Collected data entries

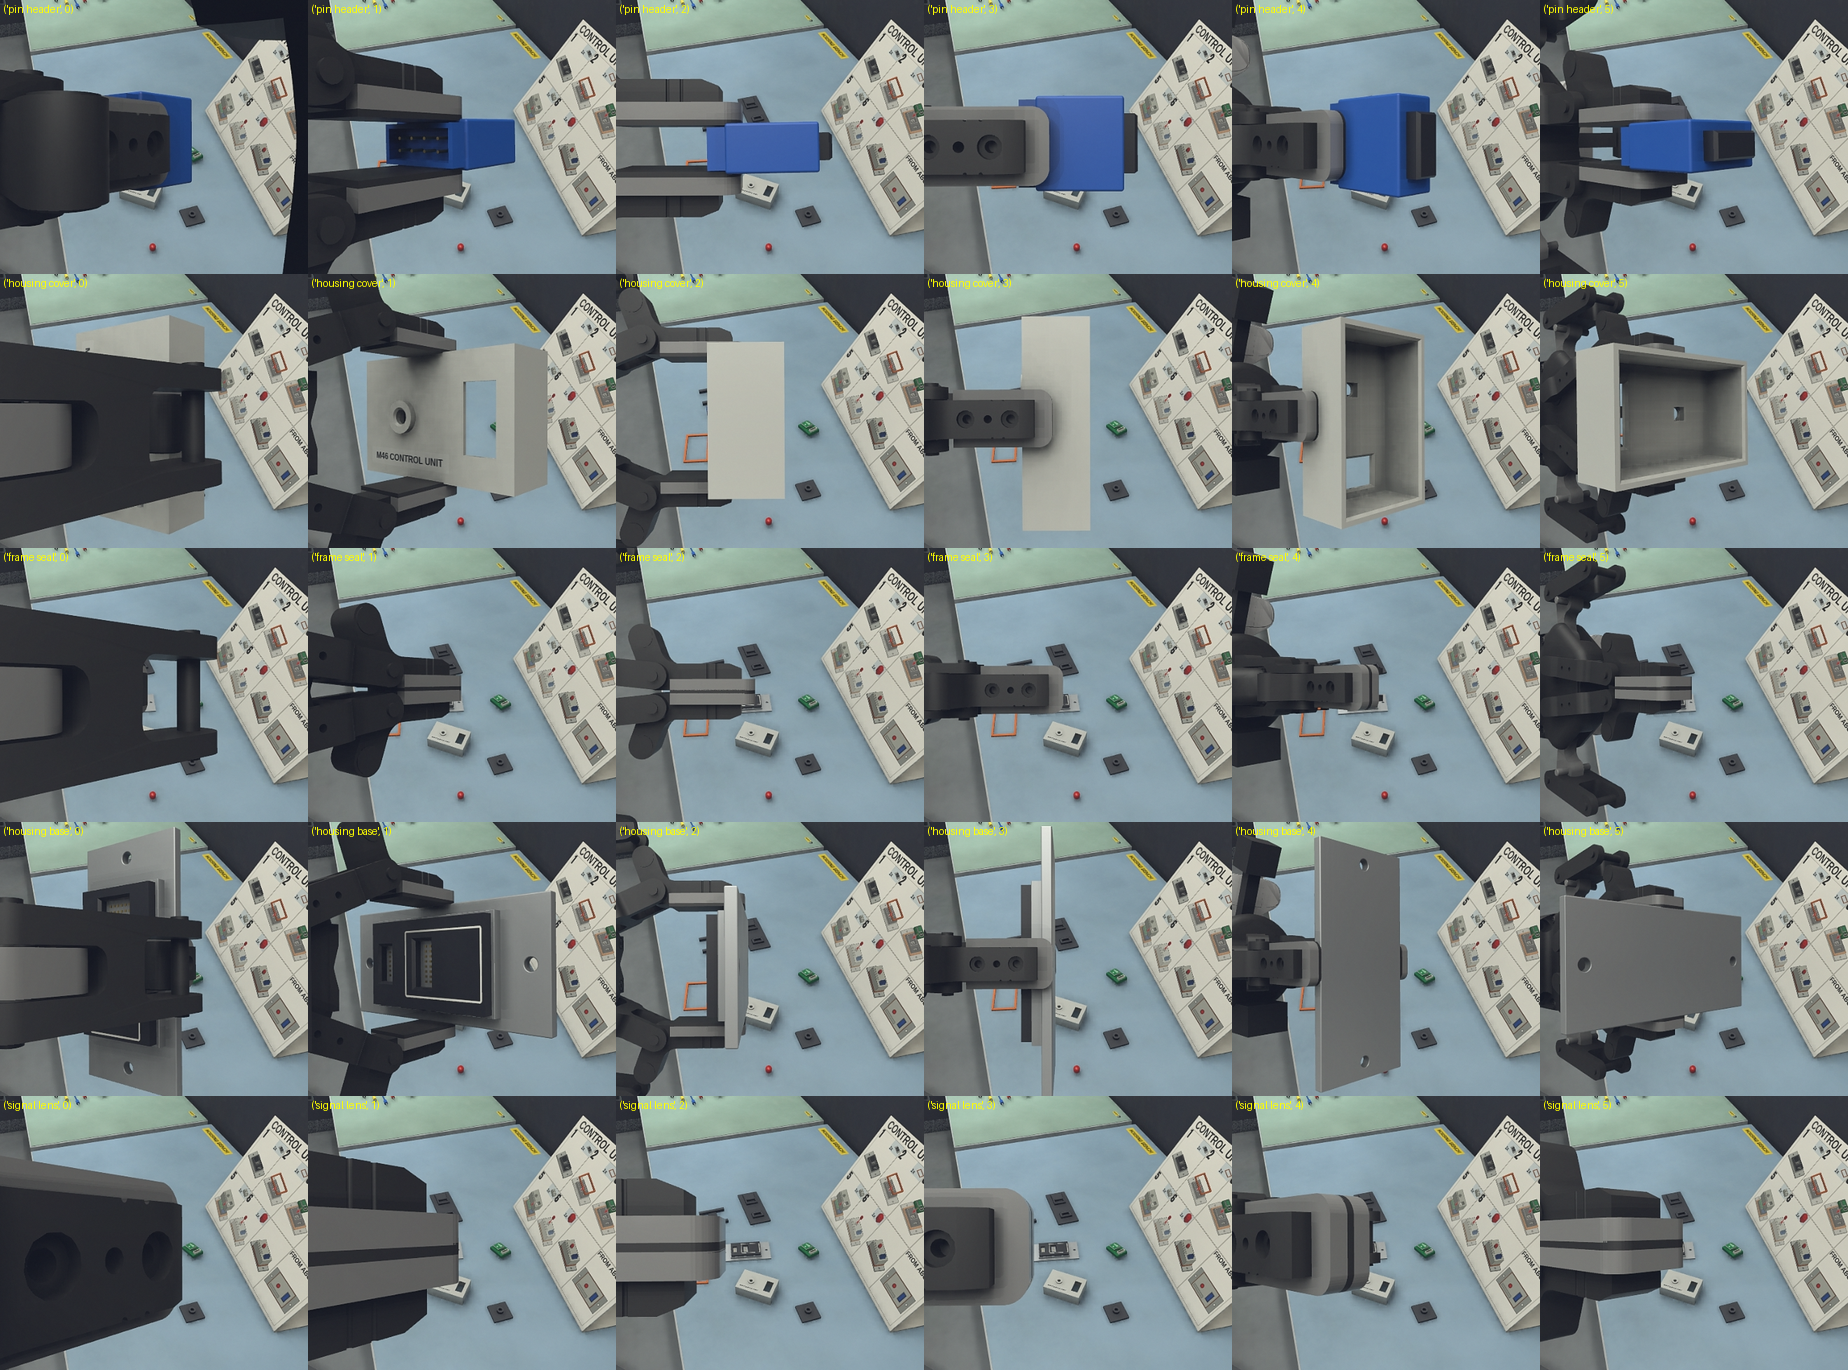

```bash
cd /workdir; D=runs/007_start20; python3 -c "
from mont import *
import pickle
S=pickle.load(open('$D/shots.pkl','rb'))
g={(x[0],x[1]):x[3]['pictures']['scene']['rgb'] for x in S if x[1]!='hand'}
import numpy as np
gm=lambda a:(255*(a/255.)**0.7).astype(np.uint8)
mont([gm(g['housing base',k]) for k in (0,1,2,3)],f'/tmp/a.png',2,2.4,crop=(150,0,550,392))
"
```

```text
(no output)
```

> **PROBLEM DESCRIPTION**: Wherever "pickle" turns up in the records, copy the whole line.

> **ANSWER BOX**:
import pickle
S=pickle.load(open('$D/shots.pkl','rb'))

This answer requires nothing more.